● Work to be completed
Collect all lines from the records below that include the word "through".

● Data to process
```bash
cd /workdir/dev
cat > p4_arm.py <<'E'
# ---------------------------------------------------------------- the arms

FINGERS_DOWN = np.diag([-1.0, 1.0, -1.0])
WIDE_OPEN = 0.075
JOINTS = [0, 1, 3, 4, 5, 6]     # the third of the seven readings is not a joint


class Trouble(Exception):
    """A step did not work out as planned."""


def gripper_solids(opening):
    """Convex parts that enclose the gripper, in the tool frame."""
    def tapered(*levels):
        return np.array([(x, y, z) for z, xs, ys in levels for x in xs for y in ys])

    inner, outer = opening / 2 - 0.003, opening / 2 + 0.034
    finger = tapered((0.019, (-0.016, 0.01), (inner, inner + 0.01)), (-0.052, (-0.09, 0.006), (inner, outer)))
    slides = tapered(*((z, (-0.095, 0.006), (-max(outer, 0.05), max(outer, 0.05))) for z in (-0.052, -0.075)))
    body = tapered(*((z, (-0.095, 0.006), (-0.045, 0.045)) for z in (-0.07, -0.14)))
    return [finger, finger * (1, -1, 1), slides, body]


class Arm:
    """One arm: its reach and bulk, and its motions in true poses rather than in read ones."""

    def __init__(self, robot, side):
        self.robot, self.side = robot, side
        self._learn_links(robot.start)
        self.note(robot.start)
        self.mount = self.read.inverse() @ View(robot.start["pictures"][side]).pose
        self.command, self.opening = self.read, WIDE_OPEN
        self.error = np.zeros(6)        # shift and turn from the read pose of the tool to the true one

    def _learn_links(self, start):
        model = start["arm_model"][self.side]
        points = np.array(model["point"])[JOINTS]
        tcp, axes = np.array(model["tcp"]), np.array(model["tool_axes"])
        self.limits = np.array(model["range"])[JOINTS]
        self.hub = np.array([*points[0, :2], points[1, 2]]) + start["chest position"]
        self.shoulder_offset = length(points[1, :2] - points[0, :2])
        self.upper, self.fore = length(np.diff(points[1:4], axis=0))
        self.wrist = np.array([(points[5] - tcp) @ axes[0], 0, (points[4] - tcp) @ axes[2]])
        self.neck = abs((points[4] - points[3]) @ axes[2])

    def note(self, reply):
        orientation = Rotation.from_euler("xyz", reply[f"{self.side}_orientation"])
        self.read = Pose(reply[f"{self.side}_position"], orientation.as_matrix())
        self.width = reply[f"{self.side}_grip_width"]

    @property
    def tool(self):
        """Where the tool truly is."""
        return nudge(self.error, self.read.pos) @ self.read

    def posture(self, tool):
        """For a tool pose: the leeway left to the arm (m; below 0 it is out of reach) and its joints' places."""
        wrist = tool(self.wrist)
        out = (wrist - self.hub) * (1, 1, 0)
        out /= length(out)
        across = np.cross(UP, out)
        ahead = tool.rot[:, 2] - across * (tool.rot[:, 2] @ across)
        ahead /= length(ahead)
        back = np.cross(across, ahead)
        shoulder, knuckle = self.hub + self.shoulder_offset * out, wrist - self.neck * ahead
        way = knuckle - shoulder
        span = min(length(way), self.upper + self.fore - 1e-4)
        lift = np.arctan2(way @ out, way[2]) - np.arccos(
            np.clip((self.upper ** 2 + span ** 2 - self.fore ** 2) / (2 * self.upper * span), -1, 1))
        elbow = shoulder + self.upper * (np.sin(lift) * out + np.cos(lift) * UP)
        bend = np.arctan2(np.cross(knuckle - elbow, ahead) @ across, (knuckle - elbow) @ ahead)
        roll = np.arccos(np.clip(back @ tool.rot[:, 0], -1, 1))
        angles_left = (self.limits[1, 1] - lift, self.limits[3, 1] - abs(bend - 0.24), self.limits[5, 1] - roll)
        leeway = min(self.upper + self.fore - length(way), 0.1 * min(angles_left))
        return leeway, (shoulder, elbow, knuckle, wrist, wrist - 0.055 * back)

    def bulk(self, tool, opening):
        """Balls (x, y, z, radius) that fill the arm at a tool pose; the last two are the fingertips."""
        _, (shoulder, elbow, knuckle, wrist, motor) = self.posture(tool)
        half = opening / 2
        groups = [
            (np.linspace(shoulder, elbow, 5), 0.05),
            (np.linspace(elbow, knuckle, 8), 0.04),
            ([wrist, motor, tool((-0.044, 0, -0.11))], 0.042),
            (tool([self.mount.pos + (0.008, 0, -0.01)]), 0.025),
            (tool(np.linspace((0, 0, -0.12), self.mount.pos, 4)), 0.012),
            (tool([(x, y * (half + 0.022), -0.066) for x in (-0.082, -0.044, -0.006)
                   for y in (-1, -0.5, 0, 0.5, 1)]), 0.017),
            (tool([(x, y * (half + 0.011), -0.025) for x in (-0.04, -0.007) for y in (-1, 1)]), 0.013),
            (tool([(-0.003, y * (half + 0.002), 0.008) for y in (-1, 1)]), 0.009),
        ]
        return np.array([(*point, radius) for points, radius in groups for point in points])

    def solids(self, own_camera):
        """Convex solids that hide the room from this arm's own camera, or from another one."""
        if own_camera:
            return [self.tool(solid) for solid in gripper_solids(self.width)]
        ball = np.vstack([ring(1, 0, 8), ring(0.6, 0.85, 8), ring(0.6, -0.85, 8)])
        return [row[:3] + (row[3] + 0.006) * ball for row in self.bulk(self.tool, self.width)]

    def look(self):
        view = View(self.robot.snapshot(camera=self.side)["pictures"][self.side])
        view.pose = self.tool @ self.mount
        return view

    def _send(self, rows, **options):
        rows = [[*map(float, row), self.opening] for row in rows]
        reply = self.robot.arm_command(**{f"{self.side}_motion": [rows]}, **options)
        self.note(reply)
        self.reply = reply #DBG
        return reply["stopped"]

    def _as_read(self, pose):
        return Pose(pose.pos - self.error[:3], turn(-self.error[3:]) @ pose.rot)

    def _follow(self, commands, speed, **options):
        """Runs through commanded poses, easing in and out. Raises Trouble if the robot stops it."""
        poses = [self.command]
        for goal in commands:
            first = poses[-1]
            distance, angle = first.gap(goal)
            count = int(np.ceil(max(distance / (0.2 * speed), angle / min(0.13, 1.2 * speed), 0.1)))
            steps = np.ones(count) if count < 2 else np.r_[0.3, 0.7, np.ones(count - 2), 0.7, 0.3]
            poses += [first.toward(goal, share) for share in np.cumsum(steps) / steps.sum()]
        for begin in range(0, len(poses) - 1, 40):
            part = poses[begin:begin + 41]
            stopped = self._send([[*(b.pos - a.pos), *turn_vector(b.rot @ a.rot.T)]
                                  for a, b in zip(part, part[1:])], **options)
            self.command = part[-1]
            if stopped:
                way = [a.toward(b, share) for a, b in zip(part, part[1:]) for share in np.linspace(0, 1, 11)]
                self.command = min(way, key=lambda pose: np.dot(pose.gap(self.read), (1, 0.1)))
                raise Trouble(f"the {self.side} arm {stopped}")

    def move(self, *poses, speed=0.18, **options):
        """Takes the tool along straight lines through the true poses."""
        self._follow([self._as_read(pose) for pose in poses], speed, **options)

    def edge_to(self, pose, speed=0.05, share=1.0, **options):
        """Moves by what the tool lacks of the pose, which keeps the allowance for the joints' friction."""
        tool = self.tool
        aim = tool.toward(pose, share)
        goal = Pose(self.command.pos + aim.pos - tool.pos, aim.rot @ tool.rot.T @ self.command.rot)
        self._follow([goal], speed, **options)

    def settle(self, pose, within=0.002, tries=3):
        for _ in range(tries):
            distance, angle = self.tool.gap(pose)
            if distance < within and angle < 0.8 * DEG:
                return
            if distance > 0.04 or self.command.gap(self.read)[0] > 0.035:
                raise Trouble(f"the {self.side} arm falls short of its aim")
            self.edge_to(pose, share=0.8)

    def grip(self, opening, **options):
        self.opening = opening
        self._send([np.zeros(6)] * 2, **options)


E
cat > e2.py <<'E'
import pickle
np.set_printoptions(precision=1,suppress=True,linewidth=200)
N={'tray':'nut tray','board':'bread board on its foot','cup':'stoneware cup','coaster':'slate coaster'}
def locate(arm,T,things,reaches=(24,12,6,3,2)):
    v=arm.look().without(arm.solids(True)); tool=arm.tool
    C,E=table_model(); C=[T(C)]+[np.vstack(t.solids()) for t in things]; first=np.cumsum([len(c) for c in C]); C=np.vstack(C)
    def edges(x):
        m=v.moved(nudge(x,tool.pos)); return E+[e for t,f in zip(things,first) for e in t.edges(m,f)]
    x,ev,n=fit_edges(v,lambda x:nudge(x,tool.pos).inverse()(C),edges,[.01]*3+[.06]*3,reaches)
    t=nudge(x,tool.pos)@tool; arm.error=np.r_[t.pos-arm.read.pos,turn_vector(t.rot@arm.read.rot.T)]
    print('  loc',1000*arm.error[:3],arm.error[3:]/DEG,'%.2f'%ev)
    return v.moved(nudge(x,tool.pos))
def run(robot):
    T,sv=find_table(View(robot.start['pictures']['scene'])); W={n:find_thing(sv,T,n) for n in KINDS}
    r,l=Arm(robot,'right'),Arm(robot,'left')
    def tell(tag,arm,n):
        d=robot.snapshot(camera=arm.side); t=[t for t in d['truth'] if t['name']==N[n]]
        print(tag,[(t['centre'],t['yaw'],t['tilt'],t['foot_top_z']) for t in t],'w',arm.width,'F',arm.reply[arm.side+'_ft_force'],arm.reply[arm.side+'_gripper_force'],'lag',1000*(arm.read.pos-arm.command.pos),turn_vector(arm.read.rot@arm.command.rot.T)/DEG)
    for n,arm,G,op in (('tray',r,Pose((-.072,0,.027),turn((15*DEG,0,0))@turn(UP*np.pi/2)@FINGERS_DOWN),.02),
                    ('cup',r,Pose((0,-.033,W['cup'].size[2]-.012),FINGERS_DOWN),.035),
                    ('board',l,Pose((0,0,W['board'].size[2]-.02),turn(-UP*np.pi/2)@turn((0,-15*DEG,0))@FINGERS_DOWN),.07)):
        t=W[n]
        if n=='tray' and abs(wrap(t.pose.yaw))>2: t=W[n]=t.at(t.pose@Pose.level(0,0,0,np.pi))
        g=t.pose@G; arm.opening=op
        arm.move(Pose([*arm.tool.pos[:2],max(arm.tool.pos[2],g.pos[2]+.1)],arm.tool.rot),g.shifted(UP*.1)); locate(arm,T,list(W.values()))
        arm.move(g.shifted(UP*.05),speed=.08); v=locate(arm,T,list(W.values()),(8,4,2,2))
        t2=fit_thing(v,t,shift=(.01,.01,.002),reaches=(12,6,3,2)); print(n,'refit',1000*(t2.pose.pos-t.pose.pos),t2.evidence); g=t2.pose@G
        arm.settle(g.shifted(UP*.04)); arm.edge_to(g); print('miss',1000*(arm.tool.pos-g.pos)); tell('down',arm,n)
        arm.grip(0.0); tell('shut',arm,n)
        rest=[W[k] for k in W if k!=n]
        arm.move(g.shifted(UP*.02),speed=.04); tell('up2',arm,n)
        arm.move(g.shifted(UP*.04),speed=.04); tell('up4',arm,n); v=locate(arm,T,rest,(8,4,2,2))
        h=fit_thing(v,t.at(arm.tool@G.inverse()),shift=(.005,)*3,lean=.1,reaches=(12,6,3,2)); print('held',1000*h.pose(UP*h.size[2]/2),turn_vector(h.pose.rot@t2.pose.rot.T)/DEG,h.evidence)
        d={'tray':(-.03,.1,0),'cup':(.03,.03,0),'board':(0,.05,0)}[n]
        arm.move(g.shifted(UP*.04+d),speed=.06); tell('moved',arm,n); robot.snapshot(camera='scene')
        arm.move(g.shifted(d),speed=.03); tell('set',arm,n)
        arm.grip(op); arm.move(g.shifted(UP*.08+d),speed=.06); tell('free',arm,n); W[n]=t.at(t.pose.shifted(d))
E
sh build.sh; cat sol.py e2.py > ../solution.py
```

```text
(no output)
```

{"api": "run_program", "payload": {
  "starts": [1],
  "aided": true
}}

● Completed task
        """Runs through commanded poses, easing in and out. Raises Trouble if the robot stops it."""
        """Takes the tool along straight lines through the true poses."""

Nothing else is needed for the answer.